Tools: System control

Kalman Filter

Kalman Filter is widely used in sensor fusion and estimation topic.

In this project, I followed the MATLAB Tech Talks tutorials to implement Kalman Filter and EKF in the MATLAB to estimate the motion of a pendulum.

Code

The whole system is shown as below:

Block Diagram

If the pendulum swings at small angle and the input torque is zero, the system can be approximately linear.
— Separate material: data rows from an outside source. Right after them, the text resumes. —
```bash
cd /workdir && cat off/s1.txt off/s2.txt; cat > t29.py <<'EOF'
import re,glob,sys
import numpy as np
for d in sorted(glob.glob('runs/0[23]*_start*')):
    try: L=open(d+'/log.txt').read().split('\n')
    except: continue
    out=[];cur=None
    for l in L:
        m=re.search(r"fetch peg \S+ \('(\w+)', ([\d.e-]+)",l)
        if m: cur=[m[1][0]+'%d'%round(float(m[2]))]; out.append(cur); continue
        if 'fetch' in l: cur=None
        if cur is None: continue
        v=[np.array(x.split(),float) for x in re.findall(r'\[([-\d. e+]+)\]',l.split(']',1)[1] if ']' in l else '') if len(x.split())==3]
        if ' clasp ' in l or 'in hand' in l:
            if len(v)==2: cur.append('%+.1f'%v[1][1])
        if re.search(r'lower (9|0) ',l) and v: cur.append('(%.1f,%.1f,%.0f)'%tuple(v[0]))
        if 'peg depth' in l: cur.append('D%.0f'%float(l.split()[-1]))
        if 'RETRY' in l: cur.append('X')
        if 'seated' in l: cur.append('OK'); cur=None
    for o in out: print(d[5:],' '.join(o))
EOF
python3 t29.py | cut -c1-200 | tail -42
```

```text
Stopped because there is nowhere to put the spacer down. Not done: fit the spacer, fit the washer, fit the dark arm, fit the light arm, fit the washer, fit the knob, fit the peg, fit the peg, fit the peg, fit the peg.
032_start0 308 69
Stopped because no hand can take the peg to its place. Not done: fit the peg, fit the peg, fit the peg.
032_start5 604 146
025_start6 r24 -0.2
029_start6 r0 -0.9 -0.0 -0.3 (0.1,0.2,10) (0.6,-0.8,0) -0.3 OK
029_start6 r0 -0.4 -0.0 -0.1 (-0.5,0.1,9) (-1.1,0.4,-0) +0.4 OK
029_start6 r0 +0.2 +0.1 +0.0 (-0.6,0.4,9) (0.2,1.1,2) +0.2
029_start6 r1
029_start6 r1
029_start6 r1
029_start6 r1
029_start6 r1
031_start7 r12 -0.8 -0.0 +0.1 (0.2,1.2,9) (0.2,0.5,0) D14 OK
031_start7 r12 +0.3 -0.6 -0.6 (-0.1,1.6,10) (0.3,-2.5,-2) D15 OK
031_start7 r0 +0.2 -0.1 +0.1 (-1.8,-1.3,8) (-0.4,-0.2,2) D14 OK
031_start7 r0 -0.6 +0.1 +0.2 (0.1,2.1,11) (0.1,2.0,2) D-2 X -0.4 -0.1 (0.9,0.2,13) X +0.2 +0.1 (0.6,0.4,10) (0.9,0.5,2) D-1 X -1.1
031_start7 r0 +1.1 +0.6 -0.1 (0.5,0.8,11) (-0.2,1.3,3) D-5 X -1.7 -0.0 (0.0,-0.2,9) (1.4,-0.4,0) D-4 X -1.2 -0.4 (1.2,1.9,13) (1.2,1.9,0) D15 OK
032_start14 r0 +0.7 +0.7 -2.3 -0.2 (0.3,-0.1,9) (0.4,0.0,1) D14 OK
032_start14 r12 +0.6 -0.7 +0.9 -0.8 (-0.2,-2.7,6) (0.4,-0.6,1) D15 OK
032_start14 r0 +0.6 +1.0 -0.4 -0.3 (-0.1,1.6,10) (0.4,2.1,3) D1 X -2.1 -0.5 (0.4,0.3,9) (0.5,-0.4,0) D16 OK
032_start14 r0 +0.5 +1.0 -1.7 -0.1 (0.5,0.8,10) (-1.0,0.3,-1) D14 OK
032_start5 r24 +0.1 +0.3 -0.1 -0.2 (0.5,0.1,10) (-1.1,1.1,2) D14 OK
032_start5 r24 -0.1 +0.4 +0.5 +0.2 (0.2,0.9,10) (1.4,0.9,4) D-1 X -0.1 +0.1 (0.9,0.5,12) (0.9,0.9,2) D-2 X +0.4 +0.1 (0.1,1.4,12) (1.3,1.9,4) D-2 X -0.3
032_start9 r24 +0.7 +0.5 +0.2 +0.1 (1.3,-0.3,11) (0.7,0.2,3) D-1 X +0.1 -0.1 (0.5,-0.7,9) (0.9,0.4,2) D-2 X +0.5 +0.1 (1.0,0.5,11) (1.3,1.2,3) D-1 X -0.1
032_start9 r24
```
Also, there are noise exist in both processing and measurement.

Measurement

We could implement a Kalman filter using the model and the measurement input, to estimate the pendulum motion in a less noisy way.

Kalman Filter

However, as the initial angle of the pendulum increases to 55°, the linear Kalman Filter would start to lose accuracy.

Nonlinear

To address the nonlinearity in the system, we could use Extended-Kalman Filter to linearize the system in place.

EKF Wave

Demux 1 is the actual response, Demux 2 is the raw measured data (tampered by noise), Demux 3 is the estimate of the linear Kalman Filter, and Demux 4 is the result from the Extended-Kalman Filter.

Let’s take a closer look.

EKF Wave

The green estimate from the EKF is closer to the actual response (Yellow) than the measurement (Blue) does. Well done!

In the tutorial, we also tested the effect of filter’s initial estimate and the filter’s noise estimate. After the tutorial, I have a better understanding toward Kalman Filter, including the pros and cons of Kalman Filter, EKF, and Unscented Kalman filter.